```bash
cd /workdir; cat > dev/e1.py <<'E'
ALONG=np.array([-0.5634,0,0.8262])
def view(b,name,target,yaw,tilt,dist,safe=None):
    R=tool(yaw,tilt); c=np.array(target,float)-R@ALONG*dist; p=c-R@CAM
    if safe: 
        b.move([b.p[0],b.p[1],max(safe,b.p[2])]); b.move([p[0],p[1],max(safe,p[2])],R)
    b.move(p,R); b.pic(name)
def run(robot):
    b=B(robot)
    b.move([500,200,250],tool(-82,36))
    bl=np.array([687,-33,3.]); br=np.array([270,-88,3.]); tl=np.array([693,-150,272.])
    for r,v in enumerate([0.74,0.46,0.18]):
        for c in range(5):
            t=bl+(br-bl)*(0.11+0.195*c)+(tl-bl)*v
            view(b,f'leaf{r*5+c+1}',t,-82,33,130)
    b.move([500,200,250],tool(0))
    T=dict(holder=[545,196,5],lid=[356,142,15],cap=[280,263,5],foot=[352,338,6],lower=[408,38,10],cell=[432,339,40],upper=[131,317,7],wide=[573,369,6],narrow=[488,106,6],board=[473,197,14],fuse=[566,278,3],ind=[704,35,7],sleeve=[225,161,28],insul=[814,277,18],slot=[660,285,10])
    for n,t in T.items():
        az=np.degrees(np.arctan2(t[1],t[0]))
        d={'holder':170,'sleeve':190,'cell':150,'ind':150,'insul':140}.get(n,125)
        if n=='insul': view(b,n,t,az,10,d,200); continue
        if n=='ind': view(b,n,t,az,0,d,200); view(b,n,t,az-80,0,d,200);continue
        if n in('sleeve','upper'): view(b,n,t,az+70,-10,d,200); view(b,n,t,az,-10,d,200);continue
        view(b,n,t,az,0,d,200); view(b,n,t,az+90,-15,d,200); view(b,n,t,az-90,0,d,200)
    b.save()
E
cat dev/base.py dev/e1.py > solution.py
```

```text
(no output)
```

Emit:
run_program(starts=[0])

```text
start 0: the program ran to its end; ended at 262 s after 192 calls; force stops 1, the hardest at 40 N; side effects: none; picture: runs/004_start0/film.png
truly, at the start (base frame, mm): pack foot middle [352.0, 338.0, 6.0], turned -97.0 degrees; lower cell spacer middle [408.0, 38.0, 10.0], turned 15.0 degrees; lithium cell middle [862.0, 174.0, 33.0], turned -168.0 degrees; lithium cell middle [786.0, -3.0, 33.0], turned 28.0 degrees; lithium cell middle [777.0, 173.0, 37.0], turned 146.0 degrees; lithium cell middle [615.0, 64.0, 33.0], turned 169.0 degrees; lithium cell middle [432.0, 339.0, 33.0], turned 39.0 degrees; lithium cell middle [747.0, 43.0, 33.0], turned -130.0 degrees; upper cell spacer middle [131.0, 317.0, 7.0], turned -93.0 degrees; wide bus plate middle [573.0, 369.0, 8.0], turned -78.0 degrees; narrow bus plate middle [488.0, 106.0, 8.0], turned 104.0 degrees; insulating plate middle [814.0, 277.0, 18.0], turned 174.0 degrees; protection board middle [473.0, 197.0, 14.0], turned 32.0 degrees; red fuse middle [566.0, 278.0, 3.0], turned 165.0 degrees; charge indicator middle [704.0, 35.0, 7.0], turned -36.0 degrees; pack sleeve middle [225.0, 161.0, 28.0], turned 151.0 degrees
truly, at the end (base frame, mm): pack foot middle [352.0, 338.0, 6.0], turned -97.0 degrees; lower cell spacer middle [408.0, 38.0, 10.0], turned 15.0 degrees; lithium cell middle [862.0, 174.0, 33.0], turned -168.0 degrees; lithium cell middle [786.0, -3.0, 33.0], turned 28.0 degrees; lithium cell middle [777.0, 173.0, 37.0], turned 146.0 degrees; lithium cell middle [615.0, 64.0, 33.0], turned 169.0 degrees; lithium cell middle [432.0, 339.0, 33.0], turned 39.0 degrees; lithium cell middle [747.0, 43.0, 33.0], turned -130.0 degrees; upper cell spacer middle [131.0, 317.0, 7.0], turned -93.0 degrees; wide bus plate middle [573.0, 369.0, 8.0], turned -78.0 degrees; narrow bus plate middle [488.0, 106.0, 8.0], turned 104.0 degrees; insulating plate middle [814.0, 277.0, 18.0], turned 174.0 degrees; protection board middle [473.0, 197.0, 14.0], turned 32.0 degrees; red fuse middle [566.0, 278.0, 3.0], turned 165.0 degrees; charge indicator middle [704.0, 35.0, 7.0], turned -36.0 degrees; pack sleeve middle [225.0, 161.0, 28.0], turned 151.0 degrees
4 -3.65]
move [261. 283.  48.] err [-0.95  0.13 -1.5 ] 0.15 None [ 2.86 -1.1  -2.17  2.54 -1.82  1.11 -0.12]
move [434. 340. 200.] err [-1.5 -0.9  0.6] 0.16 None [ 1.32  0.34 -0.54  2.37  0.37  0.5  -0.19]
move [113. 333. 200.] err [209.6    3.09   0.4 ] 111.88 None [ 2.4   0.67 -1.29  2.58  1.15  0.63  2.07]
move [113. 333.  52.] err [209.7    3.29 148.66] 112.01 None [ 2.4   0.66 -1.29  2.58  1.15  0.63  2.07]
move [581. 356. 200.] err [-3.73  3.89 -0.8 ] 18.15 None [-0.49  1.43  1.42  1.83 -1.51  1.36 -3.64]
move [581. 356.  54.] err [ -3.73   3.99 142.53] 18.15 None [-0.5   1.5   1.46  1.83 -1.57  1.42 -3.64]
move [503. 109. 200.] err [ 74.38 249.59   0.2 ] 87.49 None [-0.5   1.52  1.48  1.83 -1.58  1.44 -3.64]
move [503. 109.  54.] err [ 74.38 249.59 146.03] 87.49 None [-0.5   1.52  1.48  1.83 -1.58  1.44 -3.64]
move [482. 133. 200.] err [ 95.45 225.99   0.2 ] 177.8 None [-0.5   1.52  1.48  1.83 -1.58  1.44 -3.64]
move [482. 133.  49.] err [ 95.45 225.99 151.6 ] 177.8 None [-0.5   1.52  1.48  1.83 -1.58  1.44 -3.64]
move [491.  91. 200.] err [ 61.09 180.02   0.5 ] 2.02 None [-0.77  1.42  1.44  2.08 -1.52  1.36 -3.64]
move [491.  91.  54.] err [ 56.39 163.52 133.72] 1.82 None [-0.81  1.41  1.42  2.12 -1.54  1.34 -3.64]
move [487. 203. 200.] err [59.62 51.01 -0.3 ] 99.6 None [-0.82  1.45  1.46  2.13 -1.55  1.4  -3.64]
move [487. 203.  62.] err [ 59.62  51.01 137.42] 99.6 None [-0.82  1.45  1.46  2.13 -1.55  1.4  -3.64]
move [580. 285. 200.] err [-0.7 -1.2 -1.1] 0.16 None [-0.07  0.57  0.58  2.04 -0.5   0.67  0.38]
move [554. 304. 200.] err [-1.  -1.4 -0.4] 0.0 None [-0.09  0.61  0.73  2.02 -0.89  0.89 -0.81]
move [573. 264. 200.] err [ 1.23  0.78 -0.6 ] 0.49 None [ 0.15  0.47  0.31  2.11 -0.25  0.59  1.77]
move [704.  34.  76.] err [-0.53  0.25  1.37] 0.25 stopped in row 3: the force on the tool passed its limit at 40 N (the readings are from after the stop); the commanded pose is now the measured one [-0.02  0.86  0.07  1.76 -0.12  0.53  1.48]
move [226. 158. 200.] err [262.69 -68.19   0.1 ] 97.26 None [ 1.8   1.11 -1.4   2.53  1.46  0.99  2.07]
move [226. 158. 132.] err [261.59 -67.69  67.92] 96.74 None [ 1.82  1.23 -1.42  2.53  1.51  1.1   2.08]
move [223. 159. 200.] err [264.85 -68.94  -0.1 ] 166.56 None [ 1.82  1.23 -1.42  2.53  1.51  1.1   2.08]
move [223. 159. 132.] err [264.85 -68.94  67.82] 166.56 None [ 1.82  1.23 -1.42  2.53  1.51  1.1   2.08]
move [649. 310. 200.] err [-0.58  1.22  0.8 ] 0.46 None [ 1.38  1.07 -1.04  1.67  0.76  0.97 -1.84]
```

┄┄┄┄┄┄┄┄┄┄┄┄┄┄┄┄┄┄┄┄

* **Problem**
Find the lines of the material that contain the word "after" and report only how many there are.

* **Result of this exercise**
2